Berlins Regierender Bürgermeister Klaus Wowereit (SPD) nannte die erneuten Ausfälle einen Beleg für die negativen Folgen der Privatisierungsstrategie der früheren Bahnführung. „Mit Blick auf kurzfristige Überschüsse wurde ein unakzeptabler Verschleiß in Kauf genommen“, erklärte Wowereit. Er habe großes Verständnis für den Unmut der Fahrgäste. Wie der Bahn-Sprecher sagte, standen die Kundentelefone der Bahn am Dienstag kaum still.
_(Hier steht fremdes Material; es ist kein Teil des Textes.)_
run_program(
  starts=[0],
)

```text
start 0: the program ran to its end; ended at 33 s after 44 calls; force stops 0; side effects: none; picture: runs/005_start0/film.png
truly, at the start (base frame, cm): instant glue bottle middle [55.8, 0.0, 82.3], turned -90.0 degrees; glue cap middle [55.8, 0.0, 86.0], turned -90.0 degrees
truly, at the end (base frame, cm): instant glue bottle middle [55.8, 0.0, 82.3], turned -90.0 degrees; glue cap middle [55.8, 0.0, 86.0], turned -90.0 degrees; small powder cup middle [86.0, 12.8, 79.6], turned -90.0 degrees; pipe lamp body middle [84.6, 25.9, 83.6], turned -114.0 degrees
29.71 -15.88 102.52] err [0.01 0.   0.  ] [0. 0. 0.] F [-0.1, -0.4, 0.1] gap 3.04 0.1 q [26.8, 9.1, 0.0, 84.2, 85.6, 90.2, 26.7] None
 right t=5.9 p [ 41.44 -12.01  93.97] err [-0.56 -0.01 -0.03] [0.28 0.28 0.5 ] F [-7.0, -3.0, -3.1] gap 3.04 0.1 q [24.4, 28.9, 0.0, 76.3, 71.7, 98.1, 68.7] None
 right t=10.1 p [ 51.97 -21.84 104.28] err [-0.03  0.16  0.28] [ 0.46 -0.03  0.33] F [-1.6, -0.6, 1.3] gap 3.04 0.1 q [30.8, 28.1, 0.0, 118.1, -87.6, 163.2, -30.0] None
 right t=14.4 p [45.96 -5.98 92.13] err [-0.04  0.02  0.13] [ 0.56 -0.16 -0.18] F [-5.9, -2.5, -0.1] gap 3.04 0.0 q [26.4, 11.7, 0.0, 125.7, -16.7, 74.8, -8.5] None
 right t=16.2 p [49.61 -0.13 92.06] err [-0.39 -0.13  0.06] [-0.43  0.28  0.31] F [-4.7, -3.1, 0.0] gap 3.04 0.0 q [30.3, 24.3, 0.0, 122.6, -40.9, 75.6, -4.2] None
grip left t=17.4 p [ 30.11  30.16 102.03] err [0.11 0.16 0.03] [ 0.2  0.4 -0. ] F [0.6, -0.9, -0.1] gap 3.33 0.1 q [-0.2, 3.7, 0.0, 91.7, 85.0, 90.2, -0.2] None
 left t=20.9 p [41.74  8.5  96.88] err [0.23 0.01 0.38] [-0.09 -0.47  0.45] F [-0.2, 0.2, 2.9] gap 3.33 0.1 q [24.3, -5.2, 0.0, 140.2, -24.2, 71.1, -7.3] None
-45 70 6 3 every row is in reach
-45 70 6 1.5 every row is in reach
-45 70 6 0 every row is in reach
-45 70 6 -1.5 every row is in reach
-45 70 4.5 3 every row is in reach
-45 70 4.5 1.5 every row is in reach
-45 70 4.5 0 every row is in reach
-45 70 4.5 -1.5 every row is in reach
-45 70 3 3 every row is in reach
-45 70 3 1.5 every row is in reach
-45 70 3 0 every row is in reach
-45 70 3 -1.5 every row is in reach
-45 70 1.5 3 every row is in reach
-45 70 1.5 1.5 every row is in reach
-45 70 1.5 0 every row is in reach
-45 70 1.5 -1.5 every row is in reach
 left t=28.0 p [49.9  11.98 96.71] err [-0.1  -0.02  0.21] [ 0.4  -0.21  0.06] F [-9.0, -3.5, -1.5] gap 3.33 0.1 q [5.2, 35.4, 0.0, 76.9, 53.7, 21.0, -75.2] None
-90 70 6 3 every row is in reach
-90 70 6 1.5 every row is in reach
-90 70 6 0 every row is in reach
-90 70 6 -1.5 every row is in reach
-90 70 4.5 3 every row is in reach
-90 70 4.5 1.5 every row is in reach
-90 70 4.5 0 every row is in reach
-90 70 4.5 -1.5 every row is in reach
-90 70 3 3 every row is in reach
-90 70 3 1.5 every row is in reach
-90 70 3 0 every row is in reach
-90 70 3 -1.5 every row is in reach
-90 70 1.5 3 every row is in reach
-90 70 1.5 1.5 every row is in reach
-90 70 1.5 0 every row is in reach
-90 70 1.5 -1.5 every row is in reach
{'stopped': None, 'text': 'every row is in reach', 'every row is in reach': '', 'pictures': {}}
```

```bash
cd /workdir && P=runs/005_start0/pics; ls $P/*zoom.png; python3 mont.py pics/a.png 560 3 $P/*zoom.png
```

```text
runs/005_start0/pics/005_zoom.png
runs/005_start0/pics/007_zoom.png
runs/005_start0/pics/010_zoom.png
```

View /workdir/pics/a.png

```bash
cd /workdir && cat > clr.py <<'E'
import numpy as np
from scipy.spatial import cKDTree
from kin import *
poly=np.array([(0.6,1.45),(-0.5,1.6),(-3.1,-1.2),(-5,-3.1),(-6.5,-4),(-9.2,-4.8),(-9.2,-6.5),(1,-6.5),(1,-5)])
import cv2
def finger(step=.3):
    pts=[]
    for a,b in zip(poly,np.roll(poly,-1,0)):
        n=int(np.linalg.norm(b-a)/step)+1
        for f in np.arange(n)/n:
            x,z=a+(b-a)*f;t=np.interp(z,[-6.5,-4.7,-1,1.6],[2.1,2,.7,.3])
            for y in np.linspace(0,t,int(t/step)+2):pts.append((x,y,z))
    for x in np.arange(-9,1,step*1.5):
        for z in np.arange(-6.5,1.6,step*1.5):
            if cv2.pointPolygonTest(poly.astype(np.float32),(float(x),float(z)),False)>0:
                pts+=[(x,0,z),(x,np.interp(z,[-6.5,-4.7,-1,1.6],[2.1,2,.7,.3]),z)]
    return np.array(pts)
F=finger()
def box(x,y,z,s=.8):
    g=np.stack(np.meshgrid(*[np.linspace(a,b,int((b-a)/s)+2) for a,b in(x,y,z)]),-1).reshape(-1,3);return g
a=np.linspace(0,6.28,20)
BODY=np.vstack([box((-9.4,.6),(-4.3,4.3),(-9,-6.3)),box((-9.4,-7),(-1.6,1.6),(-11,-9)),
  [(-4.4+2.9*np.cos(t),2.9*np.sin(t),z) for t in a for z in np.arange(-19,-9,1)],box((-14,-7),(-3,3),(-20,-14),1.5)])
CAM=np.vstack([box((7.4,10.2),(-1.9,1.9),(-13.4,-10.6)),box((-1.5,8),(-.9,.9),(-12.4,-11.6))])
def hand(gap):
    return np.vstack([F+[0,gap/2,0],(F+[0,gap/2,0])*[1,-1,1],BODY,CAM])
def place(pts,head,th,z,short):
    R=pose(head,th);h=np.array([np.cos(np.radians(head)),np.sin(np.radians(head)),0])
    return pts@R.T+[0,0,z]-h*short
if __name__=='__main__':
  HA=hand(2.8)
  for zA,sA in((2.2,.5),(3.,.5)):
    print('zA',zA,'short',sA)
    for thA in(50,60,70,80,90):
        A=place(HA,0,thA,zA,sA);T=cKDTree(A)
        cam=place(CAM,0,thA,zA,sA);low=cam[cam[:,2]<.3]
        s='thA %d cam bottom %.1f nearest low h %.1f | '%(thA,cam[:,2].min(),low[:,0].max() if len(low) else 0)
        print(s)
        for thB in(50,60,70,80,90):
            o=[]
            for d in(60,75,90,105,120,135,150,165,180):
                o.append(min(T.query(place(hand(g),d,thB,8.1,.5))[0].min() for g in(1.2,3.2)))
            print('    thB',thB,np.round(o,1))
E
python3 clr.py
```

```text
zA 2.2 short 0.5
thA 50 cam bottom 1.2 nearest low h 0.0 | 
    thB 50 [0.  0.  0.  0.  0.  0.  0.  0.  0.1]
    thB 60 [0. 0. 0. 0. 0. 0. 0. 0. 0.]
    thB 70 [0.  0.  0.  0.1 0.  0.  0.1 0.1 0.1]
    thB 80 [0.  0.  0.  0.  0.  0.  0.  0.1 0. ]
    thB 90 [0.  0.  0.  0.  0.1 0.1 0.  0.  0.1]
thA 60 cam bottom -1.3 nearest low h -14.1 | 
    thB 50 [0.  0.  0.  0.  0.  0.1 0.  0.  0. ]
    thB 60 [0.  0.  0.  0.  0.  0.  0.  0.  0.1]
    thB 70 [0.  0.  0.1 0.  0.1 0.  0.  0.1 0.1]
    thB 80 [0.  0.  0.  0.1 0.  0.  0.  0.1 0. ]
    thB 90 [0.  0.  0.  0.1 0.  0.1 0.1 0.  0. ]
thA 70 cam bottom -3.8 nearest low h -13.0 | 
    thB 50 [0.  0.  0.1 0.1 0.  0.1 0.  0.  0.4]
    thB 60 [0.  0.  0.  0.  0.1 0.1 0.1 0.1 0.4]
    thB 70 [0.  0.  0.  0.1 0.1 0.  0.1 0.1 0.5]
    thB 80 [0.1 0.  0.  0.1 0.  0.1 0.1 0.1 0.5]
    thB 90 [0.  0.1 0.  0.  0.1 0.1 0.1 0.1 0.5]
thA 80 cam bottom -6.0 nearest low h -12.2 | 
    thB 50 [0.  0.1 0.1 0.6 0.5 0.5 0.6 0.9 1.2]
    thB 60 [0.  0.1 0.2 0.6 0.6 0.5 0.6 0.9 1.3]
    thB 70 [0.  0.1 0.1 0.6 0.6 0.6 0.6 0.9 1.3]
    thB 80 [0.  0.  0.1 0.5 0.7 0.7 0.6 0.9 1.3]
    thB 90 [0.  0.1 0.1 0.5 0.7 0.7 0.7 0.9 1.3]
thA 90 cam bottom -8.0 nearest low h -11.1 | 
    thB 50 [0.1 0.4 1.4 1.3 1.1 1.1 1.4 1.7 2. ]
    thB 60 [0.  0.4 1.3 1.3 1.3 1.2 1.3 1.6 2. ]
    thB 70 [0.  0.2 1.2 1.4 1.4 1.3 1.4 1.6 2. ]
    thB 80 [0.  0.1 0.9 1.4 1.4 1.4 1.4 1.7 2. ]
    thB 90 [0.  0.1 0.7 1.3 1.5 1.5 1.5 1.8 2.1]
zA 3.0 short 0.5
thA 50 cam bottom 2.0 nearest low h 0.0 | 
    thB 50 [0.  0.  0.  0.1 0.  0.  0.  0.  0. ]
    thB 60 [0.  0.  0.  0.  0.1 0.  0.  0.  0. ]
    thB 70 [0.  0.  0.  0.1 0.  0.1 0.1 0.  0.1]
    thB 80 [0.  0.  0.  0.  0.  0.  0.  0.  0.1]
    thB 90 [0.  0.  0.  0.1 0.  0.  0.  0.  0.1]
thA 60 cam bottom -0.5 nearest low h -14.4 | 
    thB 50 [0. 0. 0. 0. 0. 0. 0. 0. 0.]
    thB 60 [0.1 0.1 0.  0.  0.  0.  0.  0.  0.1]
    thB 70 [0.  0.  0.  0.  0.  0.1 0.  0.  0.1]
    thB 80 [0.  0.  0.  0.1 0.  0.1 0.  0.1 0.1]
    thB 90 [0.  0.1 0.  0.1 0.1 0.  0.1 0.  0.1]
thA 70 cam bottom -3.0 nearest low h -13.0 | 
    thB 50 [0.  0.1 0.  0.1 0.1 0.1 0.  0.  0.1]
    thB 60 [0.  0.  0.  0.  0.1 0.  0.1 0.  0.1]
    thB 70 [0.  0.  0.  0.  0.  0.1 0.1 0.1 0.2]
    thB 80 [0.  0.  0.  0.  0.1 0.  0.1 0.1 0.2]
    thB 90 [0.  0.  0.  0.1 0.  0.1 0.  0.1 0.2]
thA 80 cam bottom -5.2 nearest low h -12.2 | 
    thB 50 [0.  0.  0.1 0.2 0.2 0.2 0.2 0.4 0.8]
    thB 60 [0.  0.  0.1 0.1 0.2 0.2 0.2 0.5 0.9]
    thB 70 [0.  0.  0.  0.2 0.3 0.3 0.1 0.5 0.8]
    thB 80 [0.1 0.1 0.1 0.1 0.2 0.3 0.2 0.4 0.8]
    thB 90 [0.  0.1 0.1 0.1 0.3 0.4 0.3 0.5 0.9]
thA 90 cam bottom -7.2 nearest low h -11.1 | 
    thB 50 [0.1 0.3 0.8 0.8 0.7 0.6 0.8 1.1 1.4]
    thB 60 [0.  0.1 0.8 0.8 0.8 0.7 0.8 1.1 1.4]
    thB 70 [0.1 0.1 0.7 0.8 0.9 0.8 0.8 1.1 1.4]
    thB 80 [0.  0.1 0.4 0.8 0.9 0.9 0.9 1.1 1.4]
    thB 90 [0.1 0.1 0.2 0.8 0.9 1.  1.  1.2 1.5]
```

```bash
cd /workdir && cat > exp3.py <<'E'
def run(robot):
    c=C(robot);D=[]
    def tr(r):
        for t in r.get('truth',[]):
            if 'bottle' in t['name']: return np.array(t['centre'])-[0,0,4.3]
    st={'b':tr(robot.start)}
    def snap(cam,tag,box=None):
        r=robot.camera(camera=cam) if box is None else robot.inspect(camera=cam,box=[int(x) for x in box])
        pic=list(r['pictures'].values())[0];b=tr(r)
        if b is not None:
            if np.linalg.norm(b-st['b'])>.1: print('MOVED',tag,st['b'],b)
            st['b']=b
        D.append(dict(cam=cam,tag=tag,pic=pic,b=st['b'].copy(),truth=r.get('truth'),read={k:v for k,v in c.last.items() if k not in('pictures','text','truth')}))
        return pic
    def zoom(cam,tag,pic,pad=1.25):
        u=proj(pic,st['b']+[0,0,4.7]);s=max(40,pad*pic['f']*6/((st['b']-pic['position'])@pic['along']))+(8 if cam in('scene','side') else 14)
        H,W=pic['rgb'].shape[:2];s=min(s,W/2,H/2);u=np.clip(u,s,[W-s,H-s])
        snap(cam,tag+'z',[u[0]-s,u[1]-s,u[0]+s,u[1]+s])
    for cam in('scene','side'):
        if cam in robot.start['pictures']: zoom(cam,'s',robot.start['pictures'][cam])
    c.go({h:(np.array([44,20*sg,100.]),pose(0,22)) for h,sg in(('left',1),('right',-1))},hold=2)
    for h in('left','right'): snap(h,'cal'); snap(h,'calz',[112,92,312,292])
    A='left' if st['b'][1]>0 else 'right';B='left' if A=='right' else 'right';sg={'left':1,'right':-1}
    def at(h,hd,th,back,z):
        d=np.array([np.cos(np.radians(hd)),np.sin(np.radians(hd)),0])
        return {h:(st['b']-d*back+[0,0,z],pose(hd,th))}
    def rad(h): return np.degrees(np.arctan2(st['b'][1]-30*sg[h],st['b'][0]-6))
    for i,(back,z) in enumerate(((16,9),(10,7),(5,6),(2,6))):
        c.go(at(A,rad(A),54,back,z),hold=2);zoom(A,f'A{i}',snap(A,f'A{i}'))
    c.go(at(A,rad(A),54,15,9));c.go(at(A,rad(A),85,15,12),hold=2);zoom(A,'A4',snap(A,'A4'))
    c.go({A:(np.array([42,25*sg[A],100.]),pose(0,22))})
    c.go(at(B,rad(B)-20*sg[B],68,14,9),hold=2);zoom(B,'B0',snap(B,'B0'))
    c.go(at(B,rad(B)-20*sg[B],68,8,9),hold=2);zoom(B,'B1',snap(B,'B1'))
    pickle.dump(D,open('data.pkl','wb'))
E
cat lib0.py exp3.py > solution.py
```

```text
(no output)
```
Die zahlreichen Anrufer hätten sich vor allem zum Notfallfahrplan erkundigt, zum Teil habe es sich aber auch um Beschwerdeanrufe gehandelt.
Der Verkehrsclub Deutschland (VCD) nannte die Aussagen von Bahnvorstand Ulrich Homburg, wonach ein Wartungsfehler Ursache der Probleme sei, einen Offenbarungseid. Damit sei klar, dass es bei der S-Bahn unverantwortliche Einsparungen im Sicherheitsbereich gegeben habe. „Es ist ein Skandal, dass im Öffentlichen Verkehr auf Kosten der Sicherheit und damit auf Kosten der Kunden gespart wird“, erklärte VCD-Bahnexpertin Heidi Tischmann.
Bereits im Juli rollten die Berliner S-Bahnen nur stark eingeschränkt. Damals waren nach einem Radbruch massive Sicherheitsmängel aufgeflogen.